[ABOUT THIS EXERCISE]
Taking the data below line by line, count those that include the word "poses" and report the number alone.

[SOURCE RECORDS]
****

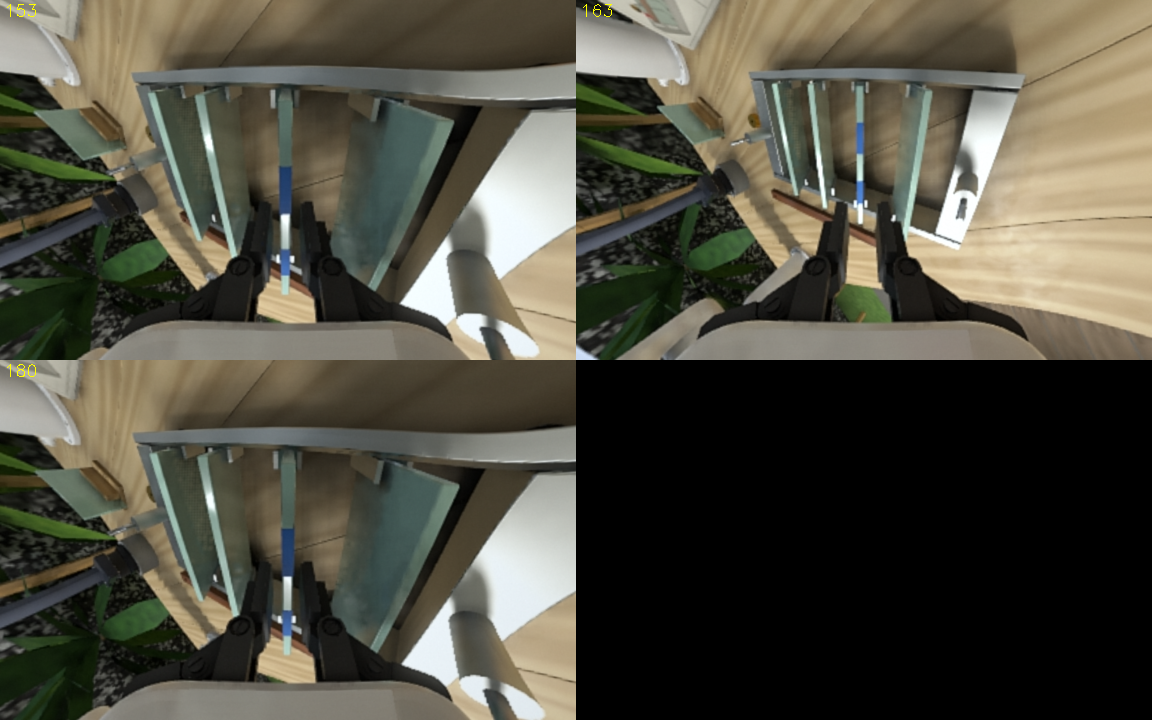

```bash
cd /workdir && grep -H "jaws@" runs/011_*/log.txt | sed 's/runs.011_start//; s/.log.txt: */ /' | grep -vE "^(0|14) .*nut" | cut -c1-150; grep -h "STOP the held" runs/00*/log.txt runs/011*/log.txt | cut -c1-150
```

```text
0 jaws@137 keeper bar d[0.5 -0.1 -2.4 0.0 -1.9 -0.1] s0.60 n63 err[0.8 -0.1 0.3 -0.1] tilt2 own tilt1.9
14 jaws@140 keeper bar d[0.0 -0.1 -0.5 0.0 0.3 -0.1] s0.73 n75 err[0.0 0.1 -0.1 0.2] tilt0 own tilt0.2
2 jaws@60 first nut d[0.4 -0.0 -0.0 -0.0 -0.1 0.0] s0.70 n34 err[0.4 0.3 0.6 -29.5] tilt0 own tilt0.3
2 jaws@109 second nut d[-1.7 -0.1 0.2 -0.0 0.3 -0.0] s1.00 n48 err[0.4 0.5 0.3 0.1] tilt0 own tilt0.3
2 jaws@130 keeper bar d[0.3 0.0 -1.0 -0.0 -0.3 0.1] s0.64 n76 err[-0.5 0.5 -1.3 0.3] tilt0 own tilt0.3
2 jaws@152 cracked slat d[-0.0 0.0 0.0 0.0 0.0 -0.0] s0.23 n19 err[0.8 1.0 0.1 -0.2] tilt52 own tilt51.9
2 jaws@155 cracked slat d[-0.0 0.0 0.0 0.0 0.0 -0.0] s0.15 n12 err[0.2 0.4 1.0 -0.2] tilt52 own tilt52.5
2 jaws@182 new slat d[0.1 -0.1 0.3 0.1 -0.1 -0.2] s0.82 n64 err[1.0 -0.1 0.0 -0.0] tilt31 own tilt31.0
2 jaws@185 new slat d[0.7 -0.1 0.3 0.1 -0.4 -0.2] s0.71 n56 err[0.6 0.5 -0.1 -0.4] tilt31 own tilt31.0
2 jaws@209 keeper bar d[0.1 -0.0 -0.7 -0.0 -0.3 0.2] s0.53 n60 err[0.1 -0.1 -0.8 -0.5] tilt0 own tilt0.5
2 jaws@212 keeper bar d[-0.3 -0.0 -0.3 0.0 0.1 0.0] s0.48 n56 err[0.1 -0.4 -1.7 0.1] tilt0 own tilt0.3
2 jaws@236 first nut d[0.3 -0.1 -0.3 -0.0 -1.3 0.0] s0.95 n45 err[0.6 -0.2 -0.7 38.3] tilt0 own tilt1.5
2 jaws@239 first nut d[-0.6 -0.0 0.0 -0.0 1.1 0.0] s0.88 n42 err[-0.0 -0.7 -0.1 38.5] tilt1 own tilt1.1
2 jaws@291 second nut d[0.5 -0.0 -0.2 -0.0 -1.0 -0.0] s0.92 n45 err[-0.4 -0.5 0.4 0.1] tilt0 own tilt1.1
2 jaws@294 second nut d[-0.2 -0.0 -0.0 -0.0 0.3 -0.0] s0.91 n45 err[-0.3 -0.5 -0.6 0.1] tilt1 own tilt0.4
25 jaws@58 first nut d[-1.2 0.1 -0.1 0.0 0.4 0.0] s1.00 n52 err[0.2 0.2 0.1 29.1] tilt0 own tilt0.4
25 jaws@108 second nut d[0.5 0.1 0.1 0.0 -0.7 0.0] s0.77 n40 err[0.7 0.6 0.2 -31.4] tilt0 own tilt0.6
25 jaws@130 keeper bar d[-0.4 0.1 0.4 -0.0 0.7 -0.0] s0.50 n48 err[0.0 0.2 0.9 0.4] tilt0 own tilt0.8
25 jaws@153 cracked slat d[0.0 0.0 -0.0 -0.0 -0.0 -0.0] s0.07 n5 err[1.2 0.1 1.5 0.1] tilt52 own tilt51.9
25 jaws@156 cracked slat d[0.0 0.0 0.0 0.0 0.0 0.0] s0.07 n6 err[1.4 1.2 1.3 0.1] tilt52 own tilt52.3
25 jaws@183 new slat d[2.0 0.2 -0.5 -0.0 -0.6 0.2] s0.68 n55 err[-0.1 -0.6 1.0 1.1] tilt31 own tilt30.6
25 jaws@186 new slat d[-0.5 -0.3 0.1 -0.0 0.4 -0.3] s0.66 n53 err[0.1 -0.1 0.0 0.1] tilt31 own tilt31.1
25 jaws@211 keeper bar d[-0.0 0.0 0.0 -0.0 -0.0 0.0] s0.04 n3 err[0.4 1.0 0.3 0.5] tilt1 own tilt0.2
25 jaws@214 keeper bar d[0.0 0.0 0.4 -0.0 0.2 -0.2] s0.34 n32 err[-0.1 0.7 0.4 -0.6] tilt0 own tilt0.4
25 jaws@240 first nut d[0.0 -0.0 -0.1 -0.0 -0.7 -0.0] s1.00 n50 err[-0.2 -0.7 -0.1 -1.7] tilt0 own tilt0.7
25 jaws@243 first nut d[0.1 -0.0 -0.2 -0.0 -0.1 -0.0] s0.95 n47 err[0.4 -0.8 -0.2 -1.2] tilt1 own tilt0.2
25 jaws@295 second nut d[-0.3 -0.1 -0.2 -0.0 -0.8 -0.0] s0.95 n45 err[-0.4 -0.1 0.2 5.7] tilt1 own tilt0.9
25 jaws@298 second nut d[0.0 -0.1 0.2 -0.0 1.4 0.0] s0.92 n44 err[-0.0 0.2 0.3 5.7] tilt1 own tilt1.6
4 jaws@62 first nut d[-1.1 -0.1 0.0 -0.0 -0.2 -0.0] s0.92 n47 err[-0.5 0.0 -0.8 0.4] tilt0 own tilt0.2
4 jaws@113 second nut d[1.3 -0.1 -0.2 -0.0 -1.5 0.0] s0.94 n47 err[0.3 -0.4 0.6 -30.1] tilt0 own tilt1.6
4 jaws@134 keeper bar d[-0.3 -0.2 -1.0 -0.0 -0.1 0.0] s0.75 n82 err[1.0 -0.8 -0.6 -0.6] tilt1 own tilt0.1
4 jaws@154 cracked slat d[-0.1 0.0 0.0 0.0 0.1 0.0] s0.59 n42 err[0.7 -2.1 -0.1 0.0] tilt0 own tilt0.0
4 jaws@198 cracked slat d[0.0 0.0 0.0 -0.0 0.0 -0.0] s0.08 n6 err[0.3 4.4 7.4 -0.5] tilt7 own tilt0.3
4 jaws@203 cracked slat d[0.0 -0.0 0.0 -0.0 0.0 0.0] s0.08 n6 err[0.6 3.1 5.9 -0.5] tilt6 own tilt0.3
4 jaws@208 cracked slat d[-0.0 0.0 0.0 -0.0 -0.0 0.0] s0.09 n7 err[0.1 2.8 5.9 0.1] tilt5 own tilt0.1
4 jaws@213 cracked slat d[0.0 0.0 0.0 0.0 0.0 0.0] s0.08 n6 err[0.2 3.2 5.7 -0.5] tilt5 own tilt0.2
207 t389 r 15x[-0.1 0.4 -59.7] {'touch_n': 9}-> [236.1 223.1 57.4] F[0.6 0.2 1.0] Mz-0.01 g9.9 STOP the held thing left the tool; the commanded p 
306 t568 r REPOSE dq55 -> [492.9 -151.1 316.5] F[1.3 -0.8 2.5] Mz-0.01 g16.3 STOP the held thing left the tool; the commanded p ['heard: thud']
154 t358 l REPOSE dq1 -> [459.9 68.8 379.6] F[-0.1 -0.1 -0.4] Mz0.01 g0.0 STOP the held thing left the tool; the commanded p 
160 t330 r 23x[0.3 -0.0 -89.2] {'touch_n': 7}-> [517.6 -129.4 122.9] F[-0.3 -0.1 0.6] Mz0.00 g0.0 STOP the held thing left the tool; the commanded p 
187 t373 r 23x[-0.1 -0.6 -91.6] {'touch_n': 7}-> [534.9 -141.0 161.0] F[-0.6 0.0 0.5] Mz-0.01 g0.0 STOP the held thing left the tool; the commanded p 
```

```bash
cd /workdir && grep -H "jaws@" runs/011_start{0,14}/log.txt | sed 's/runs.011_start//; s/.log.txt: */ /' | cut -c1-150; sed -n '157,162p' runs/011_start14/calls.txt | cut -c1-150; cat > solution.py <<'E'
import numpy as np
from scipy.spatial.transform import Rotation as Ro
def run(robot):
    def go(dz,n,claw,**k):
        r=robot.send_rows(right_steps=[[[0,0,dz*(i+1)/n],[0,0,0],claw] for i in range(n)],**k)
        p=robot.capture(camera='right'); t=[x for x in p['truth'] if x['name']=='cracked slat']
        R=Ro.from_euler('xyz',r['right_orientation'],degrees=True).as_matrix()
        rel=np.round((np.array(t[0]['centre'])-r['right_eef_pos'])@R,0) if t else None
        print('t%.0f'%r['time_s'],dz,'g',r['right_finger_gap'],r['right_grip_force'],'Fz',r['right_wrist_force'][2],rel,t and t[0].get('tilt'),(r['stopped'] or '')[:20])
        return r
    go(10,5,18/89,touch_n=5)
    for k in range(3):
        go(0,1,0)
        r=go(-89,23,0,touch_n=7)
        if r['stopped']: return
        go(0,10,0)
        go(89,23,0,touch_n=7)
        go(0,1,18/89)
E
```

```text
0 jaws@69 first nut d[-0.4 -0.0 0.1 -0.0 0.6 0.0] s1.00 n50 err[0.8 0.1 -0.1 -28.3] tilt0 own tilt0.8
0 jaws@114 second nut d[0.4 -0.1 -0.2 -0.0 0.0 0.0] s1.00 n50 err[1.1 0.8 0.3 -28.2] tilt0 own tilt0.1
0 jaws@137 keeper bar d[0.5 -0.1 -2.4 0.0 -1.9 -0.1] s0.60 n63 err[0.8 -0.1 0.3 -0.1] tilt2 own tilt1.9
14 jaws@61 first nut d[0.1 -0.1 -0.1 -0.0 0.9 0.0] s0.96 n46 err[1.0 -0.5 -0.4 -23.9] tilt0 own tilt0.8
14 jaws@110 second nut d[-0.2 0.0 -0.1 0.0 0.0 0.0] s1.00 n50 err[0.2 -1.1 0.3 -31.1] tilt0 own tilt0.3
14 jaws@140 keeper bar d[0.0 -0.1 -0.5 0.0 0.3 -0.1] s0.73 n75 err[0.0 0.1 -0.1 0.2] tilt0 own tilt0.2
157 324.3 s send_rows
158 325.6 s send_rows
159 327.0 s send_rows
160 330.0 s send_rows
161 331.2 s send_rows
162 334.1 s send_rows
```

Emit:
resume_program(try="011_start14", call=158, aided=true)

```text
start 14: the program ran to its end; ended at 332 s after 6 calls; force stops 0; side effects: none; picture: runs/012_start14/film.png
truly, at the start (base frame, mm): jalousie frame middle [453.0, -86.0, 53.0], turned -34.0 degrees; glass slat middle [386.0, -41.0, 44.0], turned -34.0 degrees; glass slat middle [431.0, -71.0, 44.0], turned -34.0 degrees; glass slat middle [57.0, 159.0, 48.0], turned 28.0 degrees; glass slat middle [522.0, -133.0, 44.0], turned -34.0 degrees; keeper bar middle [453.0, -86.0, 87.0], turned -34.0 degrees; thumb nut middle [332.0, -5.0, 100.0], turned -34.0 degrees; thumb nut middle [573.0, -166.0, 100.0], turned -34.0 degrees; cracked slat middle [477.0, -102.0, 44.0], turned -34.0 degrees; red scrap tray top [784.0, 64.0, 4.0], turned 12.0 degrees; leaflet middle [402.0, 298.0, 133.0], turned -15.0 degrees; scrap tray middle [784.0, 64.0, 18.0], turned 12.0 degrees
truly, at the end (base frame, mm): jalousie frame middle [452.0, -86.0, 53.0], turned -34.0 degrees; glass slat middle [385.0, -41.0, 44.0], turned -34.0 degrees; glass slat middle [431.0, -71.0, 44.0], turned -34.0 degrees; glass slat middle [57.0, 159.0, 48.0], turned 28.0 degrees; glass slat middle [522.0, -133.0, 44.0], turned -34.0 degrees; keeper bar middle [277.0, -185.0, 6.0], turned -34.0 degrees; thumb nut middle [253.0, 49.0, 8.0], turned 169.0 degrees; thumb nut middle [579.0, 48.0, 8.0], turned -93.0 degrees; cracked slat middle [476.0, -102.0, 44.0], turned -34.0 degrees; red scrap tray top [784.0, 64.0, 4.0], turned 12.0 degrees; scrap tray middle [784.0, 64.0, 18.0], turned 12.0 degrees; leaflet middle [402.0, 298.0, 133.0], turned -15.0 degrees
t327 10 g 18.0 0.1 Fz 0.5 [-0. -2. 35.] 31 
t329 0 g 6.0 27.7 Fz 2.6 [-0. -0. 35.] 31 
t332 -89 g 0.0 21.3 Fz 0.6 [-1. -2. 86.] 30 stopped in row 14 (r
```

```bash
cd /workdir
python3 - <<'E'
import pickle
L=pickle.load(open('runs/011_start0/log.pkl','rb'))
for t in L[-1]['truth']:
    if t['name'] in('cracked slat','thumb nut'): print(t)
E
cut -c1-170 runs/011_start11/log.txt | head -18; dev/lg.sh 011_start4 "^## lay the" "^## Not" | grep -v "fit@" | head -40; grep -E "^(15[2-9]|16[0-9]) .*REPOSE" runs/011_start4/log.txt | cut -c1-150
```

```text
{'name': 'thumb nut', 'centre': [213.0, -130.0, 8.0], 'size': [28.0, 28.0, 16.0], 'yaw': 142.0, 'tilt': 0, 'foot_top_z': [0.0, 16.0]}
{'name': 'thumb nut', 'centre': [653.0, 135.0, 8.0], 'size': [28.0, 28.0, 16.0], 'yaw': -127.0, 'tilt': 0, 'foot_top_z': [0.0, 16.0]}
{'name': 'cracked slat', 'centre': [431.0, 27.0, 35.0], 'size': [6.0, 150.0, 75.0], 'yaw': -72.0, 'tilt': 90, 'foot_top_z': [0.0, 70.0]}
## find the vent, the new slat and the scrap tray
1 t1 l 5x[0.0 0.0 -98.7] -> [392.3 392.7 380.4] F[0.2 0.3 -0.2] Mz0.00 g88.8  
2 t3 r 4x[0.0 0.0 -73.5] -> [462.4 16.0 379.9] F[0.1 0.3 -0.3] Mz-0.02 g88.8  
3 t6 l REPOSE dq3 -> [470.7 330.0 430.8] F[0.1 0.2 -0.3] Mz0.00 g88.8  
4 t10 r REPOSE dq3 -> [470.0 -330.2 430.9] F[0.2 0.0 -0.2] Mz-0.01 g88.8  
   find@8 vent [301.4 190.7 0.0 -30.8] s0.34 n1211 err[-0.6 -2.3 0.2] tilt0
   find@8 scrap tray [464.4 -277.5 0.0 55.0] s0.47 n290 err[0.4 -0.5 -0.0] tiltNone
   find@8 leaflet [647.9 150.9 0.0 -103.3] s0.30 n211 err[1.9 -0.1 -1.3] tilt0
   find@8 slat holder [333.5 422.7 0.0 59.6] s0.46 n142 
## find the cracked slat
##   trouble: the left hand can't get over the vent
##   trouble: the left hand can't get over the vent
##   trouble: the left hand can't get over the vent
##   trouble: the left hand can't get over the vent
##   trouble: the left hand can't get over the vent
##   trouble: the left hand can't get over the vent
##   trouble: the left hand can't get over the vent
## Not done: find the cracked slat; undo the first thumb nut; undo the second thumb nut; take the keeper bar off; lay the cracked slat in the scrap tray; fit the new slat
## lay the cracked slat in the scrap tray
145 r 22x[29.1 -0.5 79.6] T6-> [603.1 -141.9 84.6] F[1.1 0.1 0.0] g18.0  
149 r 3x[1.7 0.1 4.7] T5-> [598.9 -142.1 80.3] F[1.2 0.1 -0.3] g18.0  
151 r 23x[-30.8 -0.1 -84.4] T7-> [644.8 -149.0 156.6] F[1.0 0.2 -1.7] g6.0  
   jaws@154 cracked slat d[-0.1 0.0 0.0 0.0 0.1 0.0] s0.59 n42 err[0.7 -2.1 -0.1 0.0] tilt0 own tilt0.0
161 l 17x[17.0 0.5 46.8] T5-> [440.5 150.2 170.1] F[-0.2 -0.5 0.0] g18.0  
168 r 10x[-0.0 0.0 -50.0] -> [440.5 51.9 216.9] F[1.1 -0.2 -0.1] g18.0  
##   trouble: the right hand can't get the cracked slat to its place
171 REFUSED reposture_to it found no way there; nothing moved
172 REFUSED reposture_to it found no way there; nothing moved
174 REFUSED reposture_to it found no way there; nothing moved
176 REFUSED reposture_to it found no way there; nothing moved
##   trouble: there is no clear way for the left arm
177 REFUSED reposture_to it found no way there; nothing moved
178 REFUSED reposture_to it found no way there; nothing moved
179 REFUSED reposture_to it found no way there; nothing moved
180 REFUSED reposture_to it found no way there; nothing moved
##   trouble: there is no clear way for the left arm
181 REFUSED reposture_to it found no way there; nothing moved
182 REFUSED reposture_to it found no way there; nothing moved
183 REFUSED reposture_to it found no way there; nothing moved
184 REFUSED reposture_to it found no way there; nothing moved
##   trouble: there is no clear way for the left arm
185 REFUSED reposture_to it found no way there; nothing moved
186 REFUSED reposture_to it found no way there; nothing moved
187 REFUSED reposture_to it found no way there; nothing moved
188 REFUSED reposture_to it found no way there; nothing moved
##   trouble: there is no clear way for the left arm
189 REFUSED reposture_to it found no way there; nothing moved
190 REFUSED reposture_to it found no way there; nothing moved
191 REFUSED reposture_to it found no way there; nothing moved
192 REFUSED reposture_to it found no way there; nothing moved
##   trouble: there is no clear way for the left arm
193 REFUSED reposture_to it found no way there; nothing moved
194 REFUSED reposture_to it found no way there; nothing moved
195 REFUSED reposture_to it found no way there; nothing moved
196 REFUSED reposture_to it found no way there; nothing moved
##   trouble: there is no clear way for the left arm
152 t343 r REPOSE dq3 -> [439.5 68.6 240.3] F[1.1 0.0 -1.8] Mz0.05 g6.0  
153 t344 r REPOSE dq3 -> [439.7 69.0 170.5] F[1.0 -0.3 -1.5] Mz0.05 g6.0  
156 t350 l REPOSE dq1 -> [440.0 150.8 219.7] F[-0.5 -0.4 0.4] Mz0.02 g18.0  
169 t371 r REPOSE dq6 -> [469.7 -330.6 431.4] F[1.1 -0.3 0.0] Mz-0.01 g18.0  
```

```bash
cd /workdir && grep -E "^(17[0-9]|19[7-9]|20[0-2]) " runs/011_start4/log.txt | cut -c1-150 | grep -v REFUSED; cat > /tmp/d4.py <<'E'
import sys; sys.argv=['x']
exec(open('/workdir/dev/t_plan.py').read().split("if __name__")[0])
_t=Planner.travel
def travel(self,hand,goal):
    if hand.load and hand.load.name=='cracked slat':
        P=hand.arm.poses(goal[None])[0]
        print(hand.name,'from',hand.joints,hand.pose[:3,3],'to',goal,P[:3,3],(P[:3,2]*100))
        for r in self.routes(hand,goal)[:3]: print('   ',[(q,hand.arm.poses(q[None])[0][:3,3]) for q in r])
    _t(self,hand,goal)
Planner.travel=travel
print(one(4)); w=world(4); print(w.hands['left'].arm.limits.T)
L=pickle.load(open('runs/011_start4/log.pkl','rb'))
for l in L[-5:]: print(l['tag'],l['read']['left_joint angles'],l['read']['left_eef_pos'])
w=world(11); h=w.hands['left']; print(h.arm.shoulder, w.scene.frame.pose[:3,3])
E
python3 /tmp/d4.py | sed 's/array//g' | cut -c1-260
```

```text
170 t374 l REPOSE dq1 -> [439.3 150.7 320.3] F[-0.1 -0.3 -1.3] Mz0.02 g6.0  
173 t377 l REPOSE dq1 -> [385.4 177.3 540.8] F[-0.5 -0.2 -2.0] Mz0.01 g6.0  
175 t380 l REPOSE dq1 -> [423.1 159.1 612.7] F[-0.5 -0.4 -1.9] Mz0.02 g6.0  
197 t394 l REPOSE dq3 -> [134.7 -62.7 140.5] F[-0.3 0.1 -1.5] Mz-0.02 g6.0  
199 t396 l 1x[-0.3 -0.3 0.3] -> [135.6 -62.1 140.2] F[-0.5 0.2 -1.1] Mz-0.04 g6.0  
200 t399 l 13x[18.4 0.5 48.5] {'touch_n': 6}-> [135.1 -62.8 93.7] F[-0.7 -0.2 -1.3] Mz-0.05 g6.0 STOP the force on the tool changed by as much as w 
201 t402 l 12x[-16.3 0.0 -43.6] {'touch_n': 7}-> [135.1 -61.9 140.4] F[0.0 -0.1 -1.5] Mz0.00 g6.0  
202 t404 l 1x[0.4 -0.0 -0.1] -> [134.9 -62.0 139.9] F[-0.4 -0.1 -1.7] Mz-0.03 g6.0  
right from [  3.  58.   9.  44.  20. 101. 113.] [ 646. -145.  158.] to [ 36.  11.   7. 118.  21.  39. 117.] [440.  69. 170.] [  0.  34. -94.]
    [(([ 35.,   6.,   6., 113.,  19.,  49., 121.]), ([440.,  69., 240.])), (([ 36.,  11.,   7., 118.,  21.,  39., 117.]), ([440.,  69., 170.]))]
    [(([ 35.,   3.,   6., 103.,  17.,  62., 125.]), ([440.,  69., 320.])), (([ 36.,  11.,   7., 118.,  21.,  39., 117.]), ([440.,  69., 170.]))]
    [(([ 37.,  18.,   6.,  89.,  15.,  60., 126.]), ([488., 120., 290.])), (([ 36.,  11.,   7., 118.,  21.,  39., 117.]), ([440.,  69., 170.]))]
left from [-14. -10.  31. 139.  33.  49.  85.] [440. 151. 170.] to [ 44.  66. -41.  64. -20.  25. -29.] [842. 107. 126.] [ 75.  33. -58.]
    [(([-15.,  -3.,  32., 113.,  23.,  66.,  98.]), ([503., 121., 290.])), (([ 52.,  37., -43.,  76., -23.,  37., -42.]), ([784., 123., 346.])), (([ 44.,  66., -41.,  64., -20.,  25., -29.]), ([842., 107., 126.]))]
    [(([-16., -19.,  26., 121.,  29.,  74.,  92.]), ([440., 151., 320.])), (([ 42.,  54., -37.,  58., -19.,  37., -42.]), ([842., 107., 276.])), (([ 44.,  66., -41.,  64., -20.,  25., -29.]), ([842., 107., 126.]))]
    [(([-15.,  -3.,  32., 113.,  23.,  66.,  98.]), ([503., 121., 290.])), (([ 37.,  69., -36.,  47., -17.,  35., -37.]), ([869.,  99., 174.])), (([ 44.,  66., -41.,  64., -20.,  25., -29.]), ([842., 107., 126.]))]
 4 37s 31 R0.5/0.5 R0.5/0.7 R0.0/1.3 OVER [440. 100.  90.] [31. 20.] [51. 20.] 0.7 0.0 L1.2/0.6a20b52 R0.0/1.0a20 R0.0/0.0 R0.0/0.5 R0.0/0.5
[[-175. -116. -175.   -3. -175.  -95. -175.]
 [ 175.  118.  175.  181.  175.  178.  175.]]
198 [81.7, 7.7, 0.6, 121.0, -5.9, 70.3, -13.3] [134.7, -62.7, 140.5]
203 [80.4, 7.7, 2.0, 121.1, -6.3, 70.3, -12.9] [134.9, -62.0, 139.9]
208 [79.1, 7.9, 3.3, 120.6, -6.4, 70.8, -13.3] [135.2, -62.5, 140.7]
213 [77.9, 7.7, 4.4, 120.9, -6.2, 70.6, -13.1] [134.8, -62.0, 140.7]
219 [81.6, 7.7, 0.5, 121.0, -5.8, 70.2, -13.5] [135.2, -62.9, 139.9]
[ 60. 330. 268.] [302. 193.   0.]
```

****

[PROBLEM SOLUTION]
2